Bob Bernick’s notebook: Are mainstream Utah Republicans returning?

Could we be seeing this spring in the Utah Republican Party, “The Return of the Mainstream?”

We can but hope so.

Next Tuesday night, March 20, are the neighborhood political party caucuses for Republicans, Democrats and other political parties.

GOP U.S. Senate candidate Mitt Romney, along with the state and county Republican parties, are pushing for a good turnout.

For therein lies the return of sanity and fiscal responsibility for Utah’s majority party.

If mainstream, or moderate, or responsible conservatives, or whatever you want to call them, bother to show up and vote in reasonable state and county delegates, all the crazy internal fighting caused by unhappy, right-wing extremists will fall away.

Slowly, I’ll admit.

But if Romneyites – if I may call them that – have the numbers and the wherewithal, the days of the foil-hat radicals on the Republican Party’s Central Committee are numbered.

Yes, unless something really odd happens at the April 16 state GOP convention, it will be a year before a new slate of CC members will be elected – in the spring 2019 state GOP organizing convention.

But aside from finding some way to kick the crazies off the CC this April, other things can be changed – like the current bylaw that allows 48 or so Central Committee members to call a “special” CC meeting – where too few of the other (I’ll call them normal) CC members show up.

And in such “special” CC meetings, the so-called “Area 51” members have the votes, if only by a slim majority, to pass their own nutty bylaw changes – like the one last month that sent GOP lawmakers into a tizzy until party chairman Rob Anderson and GOP Lt. Gov. Spencer Cox just decided to ignore what is being called an “illegal” bylaw change.

You will never get rid of the rightwing, radical nutcakes in the Utah Republican Party.

But like a really bad family Thanksgiving dinner, you can find a way to keep the drunk cousins from showing up and ruining everything.

You don’t let them in.

In the case of the state Central Committee membership – you get a bunch of reasonable state delegates elected next week in the caucus meetings (where you will have to endure further nutty-ness by having the Keep My Voice folks reading resolutions, asking for signatures and such).

Those 4,500 state delegates – many of them Romney supporters – will go to the April 16 state nominating convention, which can take up bylaw changes.

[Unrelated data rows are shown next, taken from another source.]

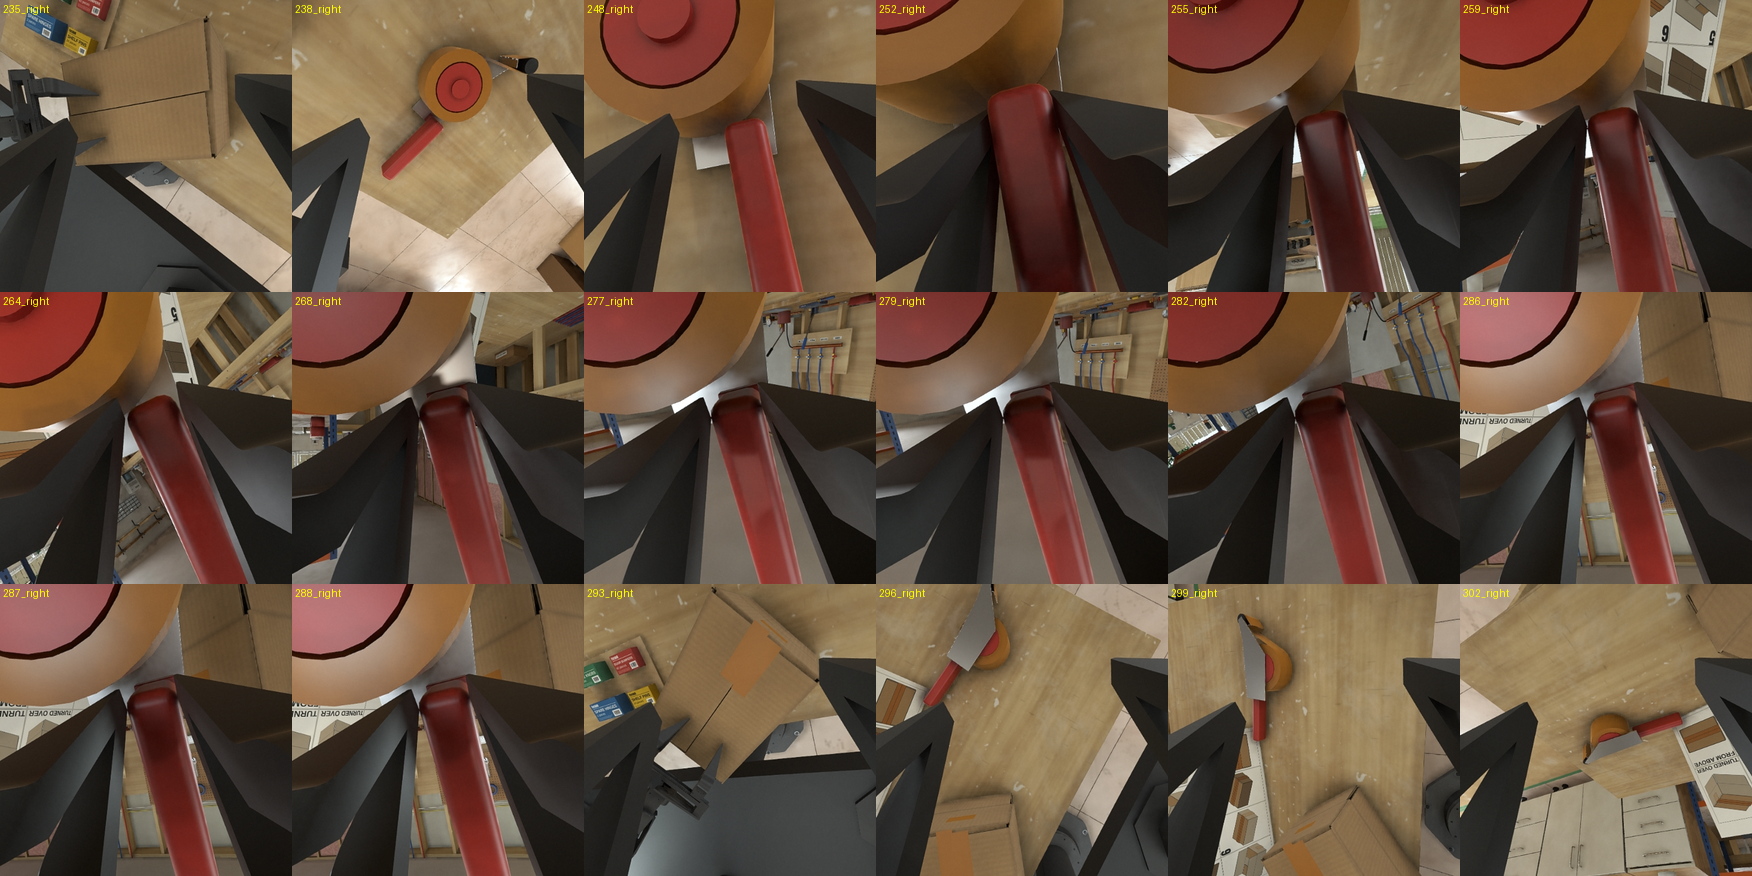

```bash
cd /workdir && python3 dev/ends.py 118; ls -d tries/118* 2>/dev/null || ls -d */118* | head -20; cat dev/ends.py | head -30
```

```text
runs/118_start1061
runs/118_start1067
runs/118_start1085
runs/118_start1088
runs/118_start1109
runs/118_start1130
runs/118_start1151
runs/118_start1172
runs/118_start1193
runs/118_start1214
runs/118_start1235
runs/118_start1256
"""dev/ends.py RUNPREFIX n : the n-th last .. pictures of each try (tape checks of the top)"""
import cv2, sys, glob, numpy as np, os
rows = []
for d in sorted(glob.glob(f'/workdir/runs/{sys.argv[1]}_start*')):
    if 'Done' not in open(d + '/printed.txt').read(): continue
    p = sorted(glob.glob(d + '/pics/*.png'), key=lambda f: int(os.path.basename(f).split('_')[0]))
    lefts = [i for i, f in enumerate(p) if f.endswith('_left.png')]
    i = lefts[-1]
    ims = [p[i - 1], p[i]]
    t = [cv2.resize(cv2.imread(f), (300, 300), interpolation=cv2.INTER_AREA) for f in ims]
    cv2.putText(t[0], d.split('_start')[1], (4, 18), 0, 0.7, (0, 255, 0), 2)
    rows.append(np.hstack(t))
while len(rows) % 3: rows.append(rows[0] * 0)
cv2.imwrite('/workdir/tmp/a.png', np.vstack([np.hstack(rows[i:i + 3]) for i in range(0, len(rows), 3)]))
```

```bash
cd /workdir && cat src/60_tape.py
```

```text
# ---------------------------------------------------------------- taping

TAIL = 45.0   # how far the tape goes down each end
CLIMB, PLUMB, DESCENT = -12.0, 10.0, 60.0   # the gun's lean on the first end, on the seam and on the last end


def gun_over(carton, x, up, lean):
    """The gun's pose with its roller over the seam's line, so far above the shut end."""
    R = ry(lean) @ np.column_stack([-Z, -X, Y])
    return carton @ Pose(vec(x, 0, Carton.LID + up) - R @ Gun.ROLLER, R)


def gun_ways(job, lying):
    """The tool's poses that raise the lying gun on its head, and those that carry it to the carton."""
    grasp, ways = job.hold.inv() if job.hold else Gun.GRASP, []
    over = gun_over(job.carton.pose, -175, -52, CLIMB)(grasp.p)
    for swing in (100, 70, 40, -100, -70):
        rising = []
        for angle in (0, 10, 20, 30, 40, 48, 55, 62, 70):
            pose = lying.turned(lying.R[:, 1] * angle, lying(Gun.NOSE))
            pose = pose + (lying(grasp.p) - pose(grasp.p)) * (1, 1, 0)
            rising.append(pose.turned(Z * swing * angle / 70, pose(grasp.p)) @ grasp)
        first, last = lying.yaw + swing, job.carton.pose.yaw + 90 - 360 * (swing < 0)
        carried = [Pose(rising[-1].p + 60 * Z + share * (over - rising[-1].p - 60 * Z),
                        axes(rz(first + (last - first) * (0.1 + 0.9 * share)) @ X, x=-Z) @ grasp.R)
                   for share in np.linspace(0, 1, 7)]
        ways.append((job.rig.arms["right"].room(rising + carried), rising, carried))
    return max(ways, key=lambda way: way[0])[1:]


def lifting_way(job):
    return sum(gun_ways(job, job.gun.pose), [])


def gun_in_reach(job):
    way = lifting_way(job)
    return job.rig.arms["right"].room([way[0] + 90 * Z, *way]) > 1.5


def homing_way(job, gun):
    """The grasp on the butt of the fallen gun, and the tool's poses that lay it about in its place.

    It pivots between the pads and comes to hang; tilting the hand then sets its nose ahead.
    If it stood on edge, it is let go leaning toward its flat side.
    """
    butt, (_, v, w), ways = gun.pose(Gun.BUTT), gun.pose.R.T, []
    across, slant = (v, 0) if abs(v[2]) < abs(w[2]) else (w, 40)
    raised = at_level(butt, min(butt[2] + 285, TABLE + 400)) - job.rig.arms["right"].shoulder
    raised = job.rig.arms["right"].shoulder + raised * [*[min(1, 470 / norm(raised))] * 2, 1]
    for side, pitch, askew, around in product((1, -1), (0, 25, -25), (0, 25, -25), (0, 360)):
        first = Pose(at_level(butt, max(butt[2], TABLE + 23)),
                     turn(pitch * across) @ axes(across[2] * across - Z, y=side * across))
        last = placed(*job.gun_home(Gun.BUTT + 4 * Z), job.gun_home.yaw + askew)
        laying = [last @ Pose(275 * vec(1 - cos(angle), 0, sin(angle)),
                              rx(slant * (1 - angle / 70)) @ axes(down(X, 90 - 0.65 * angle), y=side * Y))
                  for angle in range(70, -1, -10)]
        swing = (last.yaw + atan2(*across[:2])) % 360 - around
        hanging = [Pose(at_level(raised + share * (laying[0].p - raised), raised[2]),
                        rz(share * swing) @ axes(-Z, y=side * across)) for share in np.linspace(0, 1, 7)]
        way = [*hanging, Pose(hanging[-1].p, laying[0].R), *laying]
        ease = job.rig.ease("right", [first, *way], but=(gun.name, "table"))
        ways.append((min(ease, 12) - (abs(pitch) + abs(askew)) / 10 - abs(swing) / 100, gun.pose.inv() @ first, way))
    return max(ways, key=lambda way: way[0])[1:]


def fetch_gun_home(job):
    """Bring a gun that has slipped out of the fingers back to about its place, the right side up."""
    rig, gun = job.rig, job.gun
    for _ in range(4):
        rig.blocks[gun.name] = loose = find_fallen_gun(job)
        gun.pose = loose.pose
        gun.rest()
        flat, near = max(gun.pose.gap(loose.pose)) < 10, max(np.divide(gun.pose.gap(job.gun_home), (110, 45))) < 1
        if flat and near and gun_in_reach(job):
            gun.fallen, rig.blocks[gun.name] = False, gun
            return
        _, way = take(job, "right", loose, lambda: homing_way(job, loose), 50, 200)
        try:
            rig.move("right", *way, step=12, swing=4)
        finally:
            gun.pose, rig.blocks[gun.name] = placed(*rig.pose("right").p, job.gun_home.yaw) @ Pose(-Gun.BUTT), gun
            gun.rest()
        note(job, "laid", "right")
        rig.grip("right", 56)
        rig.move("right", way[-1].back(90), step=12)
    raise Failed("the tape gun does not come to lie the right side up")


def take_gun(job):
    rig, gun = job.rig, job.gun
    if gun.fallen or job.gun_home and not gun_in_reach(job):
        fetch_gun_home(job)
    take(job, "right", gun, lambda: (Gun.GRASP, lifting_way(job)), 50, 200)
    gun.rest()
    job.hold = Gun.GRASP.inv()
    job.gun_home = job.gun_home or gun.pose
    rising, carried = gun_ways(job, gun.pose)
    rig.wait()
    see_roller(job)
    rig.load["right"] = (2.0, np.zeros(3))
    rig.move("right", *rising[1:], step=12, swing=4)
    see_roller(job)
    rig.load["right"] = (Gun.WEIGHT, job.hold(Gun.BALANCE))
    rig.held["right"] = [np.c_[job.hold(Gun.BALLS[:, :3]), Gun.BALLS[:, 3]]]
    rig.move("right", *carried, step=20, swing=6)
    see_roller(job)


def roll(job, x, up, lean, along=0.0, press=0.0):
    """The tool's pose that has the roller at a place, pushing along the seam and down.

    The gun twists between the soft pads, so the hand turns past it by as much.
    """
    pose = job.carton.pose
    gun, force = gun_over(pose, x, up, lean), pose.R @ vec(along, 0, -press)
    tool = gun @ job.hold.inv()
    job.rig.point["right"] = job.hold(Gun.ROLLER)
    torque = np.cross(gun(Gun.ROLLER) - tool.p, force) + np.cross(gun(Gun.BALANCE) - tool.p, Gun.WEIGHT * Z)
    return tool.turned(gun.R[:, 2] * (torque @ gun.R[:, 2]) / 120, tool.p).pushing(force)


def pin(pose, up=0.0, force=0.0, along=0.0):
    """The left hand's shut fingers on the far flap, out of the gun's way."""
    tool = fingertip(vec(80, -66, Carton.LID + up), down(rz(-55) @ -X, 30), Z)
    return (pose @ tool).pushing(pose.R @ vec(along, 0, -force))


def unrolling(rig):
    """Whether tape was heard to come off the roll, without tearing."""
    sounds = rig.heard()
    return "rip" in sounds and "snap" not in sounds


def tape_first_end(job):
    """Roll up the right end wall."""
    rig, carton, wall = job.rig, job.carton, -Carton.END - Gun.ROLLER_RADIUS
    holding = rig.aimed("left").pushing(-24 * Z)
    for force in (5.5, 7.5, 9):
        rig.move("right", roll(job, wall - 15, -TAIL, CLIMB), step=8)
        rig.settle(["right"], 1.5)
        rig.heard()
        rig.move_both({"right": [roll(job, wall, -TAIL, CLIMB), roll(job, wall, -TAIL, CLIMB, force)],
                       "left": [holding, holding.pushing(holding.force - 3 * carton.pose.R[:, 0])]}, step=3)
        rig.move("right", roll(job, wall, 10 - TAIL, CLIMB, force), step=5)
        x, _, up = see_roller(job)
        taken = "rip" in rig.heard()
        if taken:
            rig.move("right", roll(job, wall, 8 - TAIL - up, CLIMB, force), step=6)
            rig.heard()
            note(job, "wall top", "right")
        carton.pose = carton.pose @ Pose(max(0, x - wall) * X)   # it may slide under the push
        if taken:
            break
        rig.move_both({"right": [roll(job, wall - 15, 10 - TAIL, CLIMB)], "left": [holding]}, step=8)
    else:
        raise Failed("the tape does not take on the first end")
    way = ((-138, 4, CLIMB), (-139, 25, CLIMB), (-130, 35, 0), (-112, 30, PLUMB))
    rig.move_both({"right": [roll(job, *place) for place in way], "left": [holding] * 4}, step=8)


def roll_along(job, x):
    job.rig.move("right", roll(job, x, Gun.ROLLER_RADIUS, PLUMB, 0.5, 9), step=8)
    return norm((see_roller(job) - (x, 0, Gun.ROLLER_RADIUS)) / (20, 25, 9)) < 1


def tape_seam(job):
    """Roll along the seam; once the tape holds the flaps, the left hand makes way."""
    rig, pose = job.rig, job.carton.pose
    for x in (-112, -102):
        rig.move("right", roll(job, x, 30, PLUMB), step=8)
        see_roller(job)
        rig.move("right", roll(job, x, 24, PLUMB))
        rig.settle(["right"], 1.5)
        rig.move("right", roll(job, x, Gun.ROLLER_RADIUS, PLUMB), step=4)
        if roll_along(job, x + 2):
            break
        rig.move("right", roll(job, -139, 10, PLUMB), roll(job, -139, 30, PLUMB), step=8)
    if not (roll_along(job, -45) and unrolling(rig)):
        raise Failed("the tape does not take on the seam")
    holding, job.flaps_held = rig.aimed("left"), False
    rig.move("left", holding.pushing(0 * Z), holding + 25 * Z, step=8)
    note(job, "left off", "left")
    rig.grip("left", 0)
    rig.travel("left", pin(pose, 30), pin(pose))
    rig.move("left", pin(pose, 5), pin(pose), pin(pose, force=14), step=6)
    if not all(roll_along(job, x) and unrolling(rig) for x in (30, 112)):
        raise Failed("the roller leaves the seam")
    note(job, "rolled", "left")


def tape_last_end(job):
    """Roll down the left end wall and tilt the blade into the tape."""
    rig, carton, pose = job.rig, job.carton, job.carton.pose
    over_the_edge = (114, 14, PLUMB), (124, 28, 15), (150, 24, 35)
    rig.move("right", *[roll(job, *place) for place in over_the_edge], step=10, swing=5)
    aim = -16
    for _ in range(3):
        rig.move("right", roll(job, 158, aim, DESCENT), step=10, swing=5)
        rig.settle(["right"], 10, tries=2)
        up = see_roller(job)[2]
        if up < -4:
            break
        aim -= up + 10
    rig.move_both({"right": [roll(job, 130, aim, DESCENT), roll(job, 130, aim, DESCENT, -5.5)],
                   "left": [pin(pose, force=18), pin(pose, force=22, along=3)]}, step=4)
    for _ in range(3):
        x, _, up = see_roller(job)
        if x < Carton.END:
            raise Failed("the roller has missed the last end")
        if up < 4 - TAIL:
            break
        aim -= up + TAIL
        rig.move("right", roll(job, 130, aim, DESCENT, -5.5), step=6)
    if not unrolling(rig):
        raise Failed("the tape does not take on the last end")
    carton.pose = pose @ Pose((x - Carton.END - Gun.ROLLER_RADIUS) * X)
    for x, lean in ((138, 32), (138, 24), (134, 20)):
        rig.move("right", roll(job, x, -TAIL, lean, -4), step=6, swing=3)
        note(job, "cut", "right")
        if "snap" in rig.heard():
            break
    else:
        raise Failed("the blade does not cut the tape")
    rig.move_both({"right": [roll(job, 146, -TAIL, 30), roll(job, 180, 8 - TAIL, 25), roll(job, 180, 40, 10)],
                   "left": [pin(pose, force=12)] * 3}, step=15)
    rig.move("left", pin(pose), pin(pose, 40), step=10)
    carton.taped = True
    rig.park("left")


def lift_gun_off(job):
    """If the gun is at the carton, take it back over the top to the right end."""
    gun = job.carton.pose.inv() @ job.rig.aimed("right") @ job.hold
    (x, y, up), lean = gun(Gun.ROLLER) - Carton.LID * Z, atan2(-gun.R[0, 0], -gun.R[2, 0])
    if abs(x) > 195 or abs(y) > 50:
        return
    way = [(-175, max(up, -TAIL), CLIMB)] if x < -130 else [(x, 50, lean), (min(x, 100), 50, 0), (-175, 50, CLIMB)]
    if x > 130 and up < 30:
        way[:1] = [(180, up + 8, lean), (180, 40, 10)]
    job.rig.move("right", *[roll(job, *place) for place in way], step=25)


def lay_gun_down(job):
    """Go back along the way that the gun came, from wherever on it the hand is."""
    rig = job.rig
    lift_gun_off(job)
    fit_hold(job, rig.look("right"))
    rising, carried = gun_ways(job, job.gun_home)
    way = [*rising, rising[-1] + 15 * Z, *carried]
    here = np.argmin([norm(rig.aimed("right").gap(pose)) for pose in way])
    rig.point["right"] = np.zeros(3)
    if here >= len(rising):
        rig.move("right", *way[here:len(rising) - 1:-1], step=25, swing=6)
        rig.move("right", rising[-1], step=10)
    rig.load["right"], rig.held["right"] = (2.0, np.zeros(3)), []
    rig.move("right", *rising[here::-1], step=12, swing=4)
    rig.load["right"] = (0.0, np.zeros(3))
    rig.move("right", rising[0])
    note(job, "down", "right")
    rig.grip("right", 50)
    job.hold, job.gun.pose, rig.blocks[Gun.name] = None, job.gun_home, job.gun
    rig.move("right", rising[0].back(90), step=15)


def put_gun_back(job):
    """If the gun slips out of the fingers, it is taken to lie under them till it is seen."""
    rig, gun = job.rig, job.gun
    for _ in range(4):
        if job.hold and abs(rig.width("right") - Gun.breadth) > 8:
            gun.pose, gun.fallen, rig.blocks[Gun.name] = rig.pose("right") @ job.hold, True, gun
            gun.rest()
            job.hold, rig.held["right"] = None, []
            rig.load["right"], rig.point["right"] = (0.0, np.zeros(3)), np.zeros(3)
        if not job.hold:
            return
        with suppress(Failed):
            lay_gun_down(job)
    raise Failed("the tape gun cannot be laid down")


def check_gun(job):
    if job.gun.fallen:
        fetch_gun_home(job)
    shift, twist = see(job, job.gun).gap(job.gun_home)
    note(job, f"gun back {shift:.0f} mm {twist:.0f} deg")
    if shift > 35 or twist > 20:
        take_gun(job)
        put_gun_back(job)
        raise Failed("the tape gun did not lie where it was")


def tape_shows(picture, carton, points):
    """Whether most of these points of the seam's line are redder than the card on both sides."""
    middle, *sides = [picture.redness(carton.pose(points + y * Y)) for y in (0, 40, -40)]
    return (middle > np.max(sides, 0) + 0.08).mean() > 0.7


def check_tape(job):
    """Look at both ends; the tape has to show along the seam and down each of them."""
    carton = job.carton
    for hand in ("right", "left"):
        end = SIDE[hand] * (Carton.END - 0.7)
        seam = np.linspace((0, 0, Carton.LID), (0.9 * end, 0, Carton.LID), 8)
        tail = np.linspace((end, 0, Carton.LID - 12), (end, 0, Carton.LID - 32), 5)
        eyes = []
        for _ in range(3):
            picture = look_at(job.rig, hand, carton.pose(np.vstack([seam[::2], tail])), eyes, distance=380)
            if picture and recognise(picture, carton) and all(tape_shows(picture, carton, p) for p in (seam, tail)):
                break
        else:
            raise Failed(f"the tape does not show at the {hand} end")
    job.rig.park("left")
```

Romney, Anderson, et al., if they will work together, can at that meeting make some bylaw changes – like the quorum number to call “special” CC meetings and such.

And then you ignore, as best you can, the wacky “Area 51” members as they huff and puff and fail to blow down the Utah Republican Party.

Oh,  the crazies at the convention will continue to yell “Mr. Chairman, point of order!” and more and more until the reasonable 4,500 new state delegates get tired of all the internal crap (with a few wondering what the heck they’ve gotten themselves into), and vote down the crazies’ ideas of kicking Anderson out of his chairmanship and such.

Too bad. So sad.

Hopefully, the “mainstream” new delegates will get a taste of the crazies’ menu and pass.

Now, religion is not supposed to play into internal GOP politics. But the reality is most of those attending Republican neighborhood caucuses are Mormons.

And the local Mormons know each other through ward congregations. And it makes sense that a trusted member of the ward, if he or she seeks a state delegate slot, will be known and trusted by their LDS neighbors.

But the local Mormon congregations also know the crazy Mormons among them – not many secrets in small town, small ward neighborhoods, after all.

Leaders of the LDS Church issued a statement the other day – saying among other things that good Mormons can belong to any political party.

But the leaders also said this: That, following state law, good candidates can take both the signature-gathering route, the convention route, as well, in the election process.

Thus, the LDS Church leaders DON’T subscribe to the CC crazies’ doctrine that SB54 is the work of the political devil.

It is a legal state law, upheld by the Utah Supreme Court and two federal court decisions.

Besides that, a new UtahPolicy.com poll finds that 63 percent of Utahns support SB54 and the Count My Vote citizen initiative petition that would enshrine it by popular vote.

And 58 percent of Republicans support CMV and SB54.

So, if you are a Republican, go to your March 20 neighborhood caucus.

Vote for a reasonable state delegate who won’t support the minority Central Committee shenanigans.

Let the Utah Republican Party stop the internal cannibalism, and go about its real job: Finding good candidates, helping them win elections, and upholding Utah GOP ideals in office.